L'état d'esprit dans le nucléaire est assez radical en matière de sécurité: on fait tout ce qui est possible de faire, on ne regarde pas à la dépense. Priorité à tout prix à la sécurité. Une des raisons principales est liée au fait que les propriétaires d’infrastructures électriques sont des collectivités publiques, qui ne veulent ou peuvent pas prendre le moindre risque.

Le nucléaire n’a ainsi peut-être pas grand mérite à être performant en matière de sécurité, si ce n’est pas cher et si les propriétaires ne sont au surplus pas (trop) regardant à la dépense de sécurité. Ce n’est cependant pas une raison pour ne pas reconnaître au nucléaire son niveau réel de sécurité.

Mal informée, l'opinion publique demande l'arrêt du nucléaire, mais pas du pétrole. Elle ne demande même pas des conteneurs blindés - avec crash tests probants - pour les transports de matières dangereuses. Elle entend dire, et croit, que les transports de déchets radioactifs sont les transports les plus dangereux. C’est un mythe utile et entretenu par ceux qui y ont intérêt.

À ce propos une anecdote qui remonte à Mitterand. Au début de son premier mandat, il avait créé un nouveau ministère , celui des « risques technologiques majeurs ». Le mérite de Mitterand avait été ainsi de permettre que la question des risques technologiques soit traitée de manière cohérente, avec la même approche systématique pour toutes les technologies. Le premier titulaire de ce ministère a été Haroun Tazieff, célèbre vulcanologue et antinucléaire déclaré à l’époque de sa nomination. Après une année à la tête de ce nouveau ministère, Haroun Tazieff avait annoncé que:

- son ministère avait terminé l’état des lieux en France en matière de prévention de sécurité technologique.
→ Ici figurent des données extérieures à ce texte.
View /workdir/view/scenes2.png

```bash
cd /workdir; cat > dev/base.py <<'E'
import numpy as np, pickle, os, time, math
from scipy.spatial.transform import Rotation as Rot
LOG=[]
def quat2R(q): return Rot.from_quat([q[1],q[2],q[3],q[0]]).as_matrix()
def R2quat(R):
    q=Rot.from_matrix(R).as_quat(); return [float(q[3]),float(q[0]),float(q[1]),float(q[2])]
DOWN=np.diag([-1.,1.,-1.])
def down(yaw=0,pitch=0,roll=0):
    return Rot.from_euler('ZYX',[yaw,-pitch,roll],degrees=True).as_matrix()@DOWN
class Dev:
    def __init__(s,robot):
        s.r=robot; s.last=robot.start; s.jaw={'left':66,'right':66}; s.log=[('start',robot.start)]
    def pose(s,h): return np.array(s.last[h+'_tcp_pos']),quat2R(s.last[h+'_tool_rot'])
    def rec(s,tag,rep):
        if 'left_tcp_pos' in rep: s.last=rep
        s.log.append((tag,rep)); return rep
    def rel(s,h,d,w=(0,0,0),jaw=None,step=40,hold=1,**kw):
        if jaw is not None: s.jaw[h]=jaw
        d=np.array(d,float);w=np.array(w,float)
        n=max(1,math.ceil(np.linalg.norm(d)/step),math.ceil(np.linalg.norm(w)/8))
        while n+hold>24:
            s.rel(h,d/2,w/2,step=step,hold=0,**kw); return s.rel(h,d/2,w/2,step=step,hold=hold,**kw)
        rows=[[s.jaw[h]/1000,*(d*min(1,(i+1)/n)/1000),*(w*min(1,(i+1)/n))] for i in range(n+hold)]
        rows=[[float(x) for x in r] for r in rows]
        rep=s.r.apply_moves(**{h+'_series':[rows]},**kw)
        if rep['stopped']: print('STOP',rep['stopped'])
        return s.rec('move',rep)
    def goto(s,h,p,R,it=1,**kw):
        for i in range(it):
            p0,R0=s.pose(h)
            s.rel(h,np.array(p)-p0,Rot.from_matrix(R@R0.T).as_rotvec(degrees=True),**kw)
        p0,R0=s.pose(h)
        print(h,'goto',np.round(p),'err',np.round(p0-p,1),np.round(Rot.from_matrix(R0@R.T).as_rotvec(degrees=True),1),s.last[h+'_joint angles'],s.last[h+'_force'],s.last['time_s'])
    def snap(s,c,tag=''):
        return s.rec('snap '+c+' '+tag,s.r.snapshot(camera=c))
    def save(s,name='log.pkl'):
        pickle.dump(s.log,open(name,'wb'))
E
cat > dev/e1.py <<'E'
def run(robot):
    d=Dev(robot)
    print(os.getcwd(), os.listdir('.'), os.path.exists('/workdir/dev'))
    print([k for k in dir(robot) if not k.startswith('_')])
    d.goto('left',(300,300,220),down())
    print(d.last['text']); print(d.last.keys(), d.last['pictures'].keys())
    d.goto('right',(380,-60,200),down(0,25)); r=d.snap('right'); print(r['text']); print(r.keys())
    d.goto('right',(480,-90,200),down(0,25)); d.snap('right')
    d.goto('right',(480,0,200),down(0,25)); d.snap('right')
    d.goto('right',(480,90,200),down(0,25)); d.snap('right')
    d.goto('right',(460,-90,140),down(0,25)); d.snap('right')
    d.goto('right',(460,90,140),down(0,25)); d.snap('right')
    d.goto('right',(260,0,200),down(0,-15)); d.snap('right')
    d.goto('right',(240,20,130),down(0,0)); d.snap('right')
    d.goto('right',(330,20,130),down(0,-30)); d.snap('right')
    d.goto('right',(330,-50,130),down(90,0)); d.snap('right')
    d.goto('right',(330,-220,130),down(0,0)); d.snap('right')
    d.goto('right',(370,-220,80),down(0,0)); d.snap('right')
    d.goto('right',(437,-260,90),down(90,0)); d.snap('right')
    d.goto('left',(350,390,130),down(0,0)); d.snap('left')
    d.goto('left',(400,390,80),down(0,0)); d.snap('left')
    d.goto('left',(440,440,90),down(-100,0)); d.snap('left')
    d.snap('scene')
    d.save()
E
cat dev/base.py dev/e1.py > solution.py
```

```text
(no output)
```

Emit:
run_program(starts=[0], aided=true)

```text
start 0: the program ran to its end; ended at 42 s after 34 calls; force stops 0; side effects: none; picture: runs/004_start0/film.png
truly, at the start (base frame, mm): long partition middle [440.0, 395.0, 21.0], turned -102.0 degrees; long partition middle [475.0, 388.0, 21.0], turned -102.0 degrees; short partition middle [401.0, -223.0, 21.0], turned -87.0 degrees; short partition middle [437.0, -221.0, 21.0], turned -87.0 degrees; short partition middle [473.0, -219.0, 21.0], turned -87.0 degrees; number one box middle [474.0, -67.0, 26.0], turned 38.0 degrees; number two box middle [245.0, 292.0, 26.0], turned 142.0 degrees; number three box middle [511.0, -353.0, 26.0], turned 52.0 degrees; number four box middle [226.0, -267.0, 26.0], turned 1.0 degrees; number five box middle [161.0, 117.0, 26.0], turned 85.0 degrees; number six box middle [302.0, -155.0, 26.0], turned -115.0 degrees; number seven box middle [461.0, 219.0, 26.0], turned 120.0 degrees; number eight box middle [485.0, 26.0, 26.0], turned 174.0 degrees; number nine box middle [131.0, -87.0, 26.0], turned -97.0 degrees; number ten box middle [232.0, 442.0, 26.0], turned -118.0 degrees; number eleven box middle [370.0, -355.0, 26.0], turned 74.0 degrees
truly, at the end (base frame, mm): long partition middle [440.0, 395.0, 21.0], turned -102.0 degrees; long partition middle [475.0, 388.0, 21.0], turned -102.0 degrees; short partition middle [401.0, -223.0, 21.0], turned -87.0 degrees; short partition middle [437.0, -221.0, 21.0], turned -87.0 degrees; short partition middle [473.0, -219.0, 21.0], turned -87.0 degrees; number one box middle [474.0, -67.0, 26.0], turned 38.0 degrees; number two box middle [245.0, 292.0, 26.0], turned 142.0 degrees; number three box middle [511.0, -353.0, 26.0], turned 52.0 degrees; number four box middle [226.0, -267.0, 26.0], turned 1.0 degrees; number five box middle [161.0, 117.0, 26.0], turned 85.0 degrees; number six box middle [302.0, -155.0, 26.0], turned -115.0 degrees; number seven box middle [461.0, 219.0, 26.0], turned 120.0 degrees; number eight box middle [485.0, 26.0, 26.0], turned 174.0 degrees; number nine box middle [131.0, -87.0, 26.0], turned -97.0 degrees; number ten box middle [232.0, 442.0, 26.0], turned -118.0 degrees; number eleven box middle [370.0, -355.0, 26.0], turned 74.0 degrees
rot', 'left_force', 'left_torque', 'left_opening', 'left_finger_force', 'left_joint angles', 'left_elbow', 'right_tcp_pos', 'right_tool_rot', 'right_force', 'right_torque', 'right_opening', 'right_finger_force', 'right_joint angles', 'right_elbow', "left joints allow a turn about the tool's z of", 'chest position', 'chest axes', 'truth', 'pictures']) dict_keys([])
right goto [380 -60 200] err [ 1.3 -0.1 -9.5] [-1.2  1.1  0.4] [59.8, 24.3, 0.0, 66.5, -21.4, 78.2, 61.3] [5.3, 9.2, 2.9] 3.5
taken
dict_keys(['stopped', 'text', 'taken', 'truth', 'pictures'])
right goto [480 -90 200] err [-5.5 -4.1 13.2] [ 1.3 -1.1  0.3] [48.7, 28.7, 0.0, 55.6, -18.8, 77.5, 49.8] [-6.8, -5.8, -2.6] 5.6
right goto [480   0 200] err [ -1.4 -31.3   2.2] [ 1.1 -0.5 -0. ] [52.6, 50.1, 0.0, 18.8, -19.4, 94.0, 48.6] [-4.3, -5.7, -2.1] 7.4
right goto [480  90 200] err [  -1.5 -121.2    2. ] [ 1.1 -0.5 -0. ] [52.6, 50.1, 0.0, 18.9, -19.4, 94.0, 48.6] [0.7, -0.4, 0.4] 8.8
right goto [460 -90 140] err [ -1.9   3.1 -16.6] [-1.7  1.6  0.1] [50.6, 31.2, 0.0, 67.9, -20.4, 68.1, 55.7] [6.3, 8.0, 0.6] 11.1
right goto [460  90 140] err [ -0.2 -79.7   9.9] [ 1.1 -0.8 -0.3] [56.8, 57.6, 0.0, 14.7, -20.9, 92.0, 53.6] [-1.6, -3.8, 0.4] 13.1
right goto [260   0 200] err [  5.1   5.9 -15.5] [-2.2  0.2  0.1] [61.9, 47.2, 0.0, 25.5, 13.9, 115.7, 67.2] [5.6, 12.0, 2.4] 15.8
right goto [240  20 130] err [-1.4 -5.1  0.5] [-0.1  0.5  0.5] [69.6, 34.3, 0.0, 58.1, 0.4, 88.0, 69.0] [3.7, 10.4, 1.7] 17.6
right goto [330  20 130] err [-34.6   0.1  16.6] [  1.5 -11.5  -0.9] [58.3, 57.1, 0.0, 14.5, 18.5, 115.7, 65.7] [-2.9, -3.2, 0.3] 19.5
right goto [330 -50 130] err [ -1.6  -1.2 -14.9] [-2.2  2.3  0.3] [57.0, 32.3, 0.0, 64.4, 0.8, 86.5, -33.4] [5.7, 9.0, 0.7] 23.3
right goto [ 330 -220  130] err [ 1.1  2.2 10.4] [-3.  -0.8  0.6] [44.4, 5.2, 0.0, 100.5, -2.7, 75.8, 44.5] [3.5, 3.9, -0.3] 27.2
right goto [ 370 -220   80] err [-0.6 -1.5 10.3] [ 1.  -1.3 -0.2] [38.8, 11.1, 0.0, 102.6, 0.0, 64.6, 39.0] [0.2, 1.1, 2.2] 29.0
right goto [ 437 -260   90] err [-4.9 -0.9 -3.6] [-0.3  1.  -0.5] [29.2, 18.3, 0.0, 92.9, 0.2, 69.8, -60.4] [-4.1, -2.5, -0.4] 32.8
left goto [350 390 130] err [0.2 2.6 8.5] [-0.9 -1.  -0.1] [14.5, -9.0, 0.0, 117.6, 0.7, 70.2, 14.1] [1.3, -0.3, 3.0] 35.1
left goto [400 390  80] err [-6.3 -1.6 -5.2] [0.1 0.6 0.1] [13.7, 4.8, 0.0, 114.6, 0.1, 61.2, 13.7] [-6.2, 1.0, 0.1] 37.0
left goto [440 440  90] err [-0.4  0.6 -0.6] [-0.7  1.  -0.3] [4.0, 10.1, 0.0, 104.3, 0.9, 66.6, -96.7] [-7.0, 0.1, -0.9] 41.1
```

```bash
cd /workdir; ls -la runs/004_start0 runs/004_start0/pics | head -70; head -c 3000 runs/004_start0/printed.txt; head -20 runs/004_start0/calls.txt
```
- une industrie s’était révélée avoir déjà réalisé ce qui devait l’être : l’industrie électronucléaire.

- par contre pour les autres technologies à risques, la sécurité était à revoir et à compléter sérieusement.

Pour les inspecteurs du ministère d’Haroun Tazieff, la sécurité se révélait être un point fort du nucléaire. Dès ce moment, le célèbre vulcanologue s’est distancé des antinucléaires.